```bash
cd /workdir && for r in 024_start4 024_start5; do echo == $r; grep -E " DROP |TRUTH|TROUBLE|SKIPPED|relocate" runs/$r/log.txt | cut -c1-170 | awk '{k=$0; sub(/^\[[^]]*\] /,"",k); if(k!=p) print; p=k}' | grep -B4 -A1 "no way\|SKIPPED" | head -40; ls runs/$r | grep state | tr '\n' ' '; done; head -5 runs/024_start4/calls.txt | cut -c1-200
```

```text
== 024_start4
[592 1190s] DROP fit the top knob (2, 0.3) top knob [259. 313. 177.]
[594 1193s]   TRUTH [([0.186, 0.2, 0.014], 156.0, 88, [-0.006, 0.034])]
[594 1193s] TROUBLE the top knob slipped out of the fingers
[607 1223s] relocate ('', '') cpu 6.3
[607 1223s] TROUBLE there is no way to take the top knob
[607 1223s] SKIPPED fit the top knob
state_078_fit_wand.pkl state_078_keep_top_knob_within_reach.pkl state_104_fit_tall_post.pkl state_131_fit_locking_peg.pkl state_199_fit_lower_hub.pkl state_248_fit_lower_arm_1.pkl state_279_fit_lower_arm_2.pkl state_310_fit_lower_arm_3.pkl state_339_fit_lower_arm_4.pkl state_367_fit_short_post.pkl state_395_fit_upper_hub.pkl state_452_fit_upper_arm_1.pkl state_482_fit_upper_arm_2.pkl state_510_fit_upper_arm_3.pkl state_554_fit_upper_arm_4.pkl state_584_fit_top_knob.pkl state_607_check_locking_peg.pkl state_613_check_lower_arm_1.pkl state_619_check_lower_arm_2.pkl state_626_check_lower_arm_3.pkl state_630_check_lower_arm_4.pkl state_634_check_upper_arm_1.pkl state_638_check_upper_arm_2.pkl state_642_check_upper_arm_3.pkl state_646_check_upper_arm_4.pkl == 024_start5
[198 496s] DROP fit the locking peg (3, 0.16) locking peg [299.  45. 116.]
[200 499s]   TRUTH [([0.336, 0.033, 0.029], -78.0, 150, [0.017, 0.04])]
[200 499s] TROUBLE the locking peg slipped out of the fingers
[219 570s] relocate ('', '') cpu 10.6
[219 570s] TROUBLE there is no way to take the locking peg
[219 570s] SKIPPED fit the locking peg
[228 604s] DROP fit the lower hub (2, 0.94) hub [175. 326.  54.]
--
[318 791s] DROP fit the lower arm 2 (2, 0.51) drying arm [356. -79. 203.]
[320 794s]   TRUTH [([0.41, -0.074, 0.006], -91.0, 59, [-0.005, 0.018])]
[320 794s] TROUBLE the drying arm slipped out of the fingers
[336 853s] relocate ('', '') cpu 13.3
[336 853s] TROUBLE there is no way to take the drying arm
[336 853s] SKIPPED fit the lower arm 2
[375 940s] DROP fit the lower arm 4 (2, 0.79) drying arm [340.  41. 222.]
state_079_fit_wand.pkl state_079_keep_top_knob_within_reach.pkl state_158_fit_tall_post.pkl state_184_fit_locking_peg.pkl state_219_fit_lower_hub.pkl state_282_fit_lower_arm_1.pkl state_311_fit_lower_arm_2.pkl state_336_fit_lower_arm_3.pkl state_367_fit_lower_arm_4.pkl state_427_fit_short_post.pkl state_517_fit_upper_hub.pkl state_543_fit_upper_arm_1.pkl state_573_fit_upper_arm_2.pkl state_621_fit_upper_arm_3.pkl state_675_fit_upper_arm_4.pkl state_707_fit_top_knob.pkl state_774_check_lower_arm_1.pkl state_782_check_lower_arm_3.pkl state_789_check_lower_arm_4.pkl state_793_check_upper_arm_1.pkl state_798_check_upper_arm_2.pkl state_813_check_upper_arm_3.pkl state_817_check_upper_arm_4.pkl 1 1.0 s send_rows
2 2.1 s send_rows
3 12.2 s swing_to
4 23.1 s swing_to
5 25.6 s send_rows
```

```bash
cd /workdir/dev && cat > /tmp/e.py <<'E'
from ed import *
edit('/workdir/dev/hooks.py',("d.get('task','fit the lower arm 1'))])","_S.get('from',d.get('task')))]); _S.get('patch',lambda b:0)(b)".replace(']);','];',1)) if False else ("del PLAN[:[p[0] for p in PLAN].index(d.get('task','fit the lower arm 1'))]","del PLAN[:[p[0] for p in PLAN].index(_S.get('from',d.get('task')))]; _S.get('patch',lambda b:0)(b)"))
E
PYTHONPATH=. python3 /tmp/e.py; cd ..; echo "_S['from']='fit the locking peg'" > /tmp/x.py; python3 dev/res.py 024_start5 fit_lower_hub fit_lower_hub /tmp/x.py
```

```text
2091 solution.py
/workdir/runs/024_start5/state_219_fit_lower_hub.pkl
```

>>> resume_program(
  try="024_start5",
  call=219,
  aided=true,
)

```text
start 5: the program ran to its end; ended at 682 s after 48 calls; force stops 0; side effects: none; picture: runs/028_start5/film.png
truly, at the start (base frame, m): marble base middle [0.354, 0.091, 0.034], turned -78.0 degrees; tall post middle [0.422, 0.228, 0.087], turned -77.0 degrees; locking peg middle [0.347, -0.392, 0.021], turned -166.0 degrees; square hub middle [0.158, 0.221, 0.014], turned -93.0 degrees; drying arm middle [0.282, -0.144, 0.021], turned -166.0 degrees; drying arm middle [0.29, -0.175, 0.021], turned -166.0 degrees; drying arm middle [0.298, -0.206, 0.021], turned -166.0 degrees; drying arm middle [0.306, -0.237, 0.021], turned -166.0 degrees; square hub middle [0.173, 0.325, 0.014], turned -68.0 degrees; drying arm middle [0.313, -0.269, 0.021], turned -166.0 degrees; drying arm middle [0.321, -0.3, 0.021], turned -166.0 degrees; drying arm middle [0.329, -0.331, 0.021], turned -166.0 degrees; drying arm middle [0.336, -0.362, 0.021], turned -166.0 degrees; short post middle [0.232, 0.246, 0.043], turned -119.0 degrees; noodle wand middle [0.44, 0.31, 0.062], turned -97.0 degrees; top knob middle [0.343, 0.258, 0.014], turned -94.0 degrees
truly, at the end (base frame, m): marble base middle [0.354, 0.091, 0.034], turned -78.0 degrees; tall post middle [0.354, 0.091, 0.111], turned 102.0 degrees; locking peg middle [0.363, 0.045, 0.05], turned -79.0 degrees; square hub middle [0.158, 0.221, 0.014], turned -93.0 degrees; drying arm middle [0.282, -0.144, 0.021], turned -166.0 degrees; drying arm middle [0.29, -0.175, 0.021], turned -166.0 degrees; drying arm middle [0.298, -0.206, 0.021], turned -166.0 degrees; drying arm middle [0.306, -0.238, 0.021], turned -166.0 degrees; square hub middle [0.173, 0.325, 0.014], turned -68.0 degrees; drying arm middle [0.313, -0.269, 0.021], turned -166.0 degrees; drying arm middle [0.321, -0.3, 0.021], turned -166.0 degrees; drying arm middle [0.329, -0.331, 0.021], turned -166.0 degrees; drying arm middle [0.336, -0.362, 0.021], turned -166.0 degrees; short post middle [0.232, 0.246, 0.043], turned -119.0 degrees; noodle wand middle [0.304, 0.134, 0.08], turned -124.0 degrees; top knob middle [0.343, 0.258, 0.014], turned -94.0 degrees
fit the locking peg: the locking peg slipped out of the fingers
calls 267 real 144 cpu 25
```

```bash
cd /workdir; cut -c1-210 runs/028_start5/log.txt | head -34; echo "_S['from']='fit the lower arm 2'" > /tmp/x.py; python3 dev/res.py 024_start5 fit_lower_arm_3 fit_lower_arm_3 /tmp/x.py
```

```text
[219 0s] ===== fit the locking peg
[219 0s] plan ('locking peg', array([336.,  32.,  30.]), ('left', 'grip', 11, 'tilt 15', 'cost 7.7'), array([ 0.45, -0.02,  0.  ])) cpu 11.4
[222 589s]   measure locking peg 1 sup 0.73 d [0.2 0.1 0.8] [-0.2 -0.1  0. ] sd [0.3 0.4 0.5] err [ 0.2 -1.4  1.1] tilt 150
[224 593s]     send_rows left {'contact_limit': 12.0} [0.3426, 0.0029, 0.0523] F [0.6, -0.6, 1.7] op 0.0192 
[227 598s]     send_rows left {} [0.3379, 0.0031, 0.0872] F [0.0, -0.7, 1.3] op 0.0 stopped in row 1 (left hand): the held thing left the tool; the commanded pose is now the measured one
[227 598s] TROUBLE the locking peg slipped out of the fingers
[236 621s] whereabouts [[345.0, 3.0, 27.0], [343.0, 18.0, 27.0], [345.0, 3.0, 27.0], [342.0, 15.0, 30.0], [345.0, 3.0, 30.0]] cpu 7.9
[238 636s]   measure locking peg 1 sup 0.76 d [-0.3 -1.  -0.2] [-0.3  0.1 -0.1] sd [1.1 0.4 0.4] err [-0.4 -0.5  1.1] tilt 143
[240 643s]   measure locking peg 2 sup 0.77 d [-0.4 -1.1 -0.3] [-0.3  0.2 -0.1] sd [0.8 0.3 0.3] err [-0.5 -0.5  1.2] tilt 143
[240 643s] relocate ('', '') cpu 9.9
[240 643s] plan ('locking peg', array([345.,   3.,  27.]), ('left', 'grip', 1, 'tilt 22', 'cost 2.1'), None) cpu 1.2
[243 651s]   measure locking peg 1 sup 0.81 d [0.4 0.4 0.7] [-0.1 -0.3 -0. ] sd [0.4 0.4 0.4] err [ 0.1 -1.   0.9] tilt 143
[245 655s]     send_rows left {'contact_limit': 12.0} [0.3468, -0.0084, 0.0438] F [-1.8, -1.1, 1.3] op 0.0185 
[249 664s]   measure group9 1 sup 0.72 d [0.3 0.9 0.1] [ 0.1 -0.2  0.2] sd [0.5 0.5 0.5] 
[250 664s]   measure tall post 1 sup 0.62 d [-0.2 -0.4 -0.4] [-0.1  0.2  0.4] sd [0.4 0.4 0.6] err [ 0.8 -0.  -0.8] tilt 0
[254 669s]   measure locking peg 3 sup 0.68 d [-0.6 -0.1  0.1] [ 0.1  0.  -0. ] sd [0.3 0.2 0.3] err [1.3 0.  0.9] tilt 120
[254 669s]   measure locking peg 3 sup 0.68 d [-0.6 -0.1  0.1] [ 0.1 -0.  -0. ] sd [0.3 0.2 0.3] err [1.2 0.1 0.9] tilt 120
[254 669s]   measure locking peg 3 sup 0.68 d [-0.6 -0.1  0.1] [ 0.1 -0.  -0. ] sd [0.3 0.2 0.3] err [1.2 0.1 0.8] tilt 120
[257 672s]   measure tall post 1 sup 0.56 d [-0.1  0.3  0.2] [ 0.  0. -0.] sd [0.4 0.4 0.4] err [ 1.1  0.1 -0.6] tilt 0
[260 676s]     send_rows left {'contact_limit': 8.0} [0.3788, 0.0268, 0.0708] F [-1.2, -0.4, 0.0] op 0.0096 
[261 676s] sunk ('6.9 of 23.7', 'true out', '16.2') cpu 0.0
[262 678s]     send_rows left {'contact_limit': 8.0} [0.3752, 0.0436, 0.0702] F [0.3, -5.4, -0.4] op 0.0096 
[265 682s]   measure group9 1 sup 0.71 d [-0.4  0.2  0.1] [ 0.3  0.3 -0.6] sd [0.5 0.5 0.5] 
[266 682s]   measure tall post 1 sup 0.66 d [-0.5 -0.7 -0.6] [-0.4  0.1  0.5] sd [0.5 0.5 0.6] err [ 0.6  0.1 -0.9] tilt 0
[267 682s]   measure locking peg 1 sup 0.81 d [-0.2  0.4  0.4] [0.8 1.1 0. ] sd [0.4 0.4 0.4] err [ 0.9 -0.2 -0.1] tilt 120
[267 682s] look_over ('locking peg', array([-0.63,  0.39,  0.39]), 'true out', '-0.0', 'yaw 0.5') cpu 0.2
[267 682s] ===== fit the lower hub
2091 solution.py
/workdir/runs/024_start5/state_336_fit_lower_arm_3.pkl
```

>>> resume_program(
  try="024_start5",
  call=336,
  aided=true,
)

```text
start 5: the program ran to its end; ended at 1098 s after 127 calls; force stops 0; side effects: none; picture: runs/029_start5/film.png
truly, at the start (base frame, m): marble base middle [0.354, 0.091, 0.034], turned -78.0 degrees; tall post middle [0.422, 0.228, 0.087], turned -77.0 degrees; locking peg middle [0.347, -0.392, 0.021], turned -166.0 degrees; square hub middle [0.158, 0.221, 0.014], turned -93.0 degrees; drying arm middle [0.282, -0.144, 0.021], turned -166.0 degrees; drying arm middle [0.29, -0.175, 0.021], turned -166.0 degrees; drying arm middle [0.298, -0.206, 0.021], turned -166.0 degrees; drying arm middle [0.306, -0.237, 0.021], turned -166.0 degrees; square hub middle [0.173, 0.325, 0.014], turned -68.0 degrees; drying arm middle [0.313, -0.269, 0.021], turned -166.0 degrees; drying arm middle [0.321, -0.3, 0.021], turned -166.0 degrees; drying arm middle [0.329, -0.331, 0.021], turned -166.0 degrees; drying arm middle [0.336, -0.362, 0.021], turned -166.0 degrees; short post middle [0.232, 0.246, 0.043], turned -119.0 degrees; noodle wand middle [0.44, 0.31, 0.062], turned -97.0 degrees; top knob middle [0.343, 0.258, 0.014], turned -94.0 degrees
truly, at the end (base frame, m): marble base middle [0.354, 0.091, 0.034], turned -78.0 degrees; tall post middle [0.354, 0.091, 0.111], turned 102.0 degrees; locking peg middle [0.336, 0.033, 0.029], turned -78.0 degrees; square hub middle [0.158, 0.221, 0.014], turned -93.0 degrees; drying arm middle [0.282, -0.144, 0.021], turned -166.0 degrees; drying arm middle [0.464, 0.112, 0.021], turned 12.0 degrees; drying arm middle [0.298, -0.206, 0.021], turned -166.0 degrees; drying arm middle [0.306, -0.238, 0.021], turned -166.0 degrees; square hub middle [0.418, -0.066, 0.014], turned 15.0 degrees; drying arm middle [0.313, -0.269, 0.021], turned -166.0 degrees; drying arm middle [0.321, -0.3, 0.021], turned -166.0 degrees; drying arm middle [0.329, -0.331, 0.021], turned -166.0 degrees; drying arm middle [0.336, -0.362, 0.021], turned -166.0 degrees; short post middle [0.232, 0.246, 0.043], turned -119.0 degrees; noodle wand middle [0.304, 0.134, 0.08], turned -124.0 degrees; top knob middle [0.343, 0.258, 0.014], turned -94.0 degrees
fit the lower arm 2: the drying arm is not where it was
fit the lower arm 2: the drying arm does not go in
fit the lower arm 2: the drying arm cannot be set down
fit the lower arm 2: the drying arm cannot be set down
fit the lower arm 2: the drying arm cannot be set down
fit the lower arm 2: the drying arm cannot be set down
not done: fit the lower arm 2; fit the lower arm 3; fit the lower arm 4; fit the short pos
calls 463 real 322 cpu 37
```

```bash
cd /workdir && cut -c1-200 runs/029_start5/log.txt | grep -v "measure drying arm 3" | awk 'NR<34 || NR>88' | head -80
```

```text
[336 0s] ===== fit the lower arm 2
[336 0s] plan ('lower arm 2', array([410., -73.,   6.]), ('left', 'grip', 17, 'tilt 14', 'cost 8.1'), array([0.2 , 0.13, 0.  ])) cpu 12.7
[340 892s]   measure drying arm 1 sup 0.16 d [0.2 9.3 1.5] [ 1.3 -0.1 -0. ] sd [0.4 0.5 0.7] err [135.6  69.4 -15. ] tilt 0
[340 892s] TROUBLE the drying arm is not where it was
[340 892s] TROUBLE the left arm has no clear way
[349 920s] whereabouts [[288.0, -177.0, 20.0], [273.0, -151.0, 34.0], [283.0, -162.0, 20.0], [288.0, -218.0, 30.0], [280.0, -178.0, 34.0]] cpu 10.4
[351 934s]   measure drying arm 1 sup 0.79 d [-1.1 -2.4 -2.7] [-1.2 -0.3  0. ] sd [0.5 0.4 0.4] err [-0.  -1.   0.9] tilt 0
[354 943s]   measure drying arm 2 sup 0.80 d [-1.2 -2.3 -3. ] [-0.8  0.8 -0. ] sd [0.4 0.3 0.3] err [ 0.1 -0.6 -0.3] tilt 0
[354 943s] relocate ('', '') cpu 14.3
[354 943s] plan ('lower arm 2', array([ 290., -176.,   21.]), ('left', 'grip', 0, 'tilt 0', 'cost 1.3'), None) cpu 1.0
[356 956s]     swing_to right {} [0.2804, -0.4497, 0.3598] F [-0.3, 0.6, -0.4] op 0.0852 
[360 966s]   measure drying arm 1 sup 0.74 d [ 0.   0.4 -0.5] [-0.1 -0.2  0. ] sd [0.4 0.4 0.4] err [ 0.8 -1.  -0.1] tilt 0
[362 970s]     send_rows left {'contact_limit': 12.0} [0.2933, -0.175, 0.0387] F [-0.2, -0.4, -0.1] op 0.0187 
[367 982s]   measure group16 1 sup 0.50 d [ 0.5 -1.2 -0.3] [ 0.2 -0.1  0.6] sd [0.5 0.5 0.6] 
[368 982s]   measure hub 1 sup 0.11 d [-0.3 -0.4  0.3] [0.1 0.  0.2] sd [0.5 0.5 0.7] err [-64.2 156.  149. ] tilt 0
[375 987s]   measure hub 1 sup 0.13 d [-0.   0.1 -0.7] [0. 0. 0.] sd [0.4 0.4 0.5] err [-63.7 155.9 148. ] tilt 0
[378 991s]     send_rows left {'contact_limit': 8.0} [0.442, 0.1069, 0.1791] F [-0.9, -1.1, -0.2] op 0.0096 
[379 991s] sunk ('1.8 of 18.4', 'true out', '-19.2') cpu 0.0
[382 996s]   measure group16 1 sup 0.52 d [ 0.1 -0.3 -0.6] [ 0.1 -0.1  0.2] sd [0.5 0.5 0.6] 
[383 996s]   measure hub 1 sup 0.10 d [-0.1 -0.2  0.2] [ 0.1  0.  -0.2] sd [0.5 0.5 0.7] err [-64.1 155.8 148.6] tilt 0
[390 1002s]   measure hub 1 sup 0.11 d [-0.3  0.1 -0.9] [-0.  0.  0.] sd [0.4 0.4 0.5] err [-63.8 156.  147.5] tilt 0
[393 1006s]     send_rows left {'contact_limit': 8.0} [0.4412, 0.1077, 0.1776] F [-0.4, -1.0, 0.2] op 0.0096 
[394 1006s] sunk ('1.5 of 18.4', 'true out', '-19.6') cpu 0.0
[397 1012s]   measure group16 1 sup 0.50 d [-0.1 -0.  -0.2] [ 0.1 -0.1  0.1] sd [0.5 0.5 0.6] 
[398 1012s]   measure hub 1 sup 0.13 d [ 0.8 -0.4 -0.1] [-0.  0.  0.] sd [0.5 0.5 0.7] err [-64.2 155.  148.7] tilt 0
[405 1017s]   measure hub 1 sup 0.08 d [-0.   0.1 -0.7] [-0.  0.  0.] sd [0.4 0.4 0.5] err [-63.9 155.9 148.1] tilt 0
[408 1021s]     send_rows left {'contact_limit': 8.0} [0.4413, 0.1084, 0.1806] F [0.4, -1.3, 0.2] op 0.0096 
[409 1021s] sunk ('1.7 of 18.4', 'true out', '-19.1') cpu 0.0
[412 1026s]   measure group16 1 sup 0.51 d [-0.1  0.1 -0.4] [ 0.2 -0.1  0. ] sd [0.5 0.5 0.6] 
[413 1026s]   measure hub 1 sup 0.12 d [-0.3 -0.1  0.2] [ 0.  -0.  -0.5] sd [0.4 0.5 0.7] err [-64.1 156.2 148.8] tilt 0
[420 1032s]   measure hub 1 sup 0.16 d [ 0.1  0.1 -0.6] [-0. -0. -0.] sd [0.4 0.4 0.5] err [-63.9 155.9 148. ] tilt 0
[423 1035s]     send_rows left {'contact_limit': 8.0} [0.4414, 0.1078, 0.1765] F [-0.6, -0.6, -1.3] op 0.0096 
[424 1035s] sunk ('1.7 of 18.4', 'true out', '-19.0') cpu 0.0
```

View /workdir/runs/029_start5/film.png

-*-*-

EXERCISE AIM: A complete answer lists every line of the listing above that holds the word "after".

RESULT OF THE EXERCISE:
start 5: the program ran to its end; ended at 682 s after 48 calls; force stops 0; side effects: none; picture: runs/028_start5/film.png
start 5: the program ran to its end; ended at 1098 s after 127 calls; force stops 0; side effects: none; picture: runs/029_start5/film.png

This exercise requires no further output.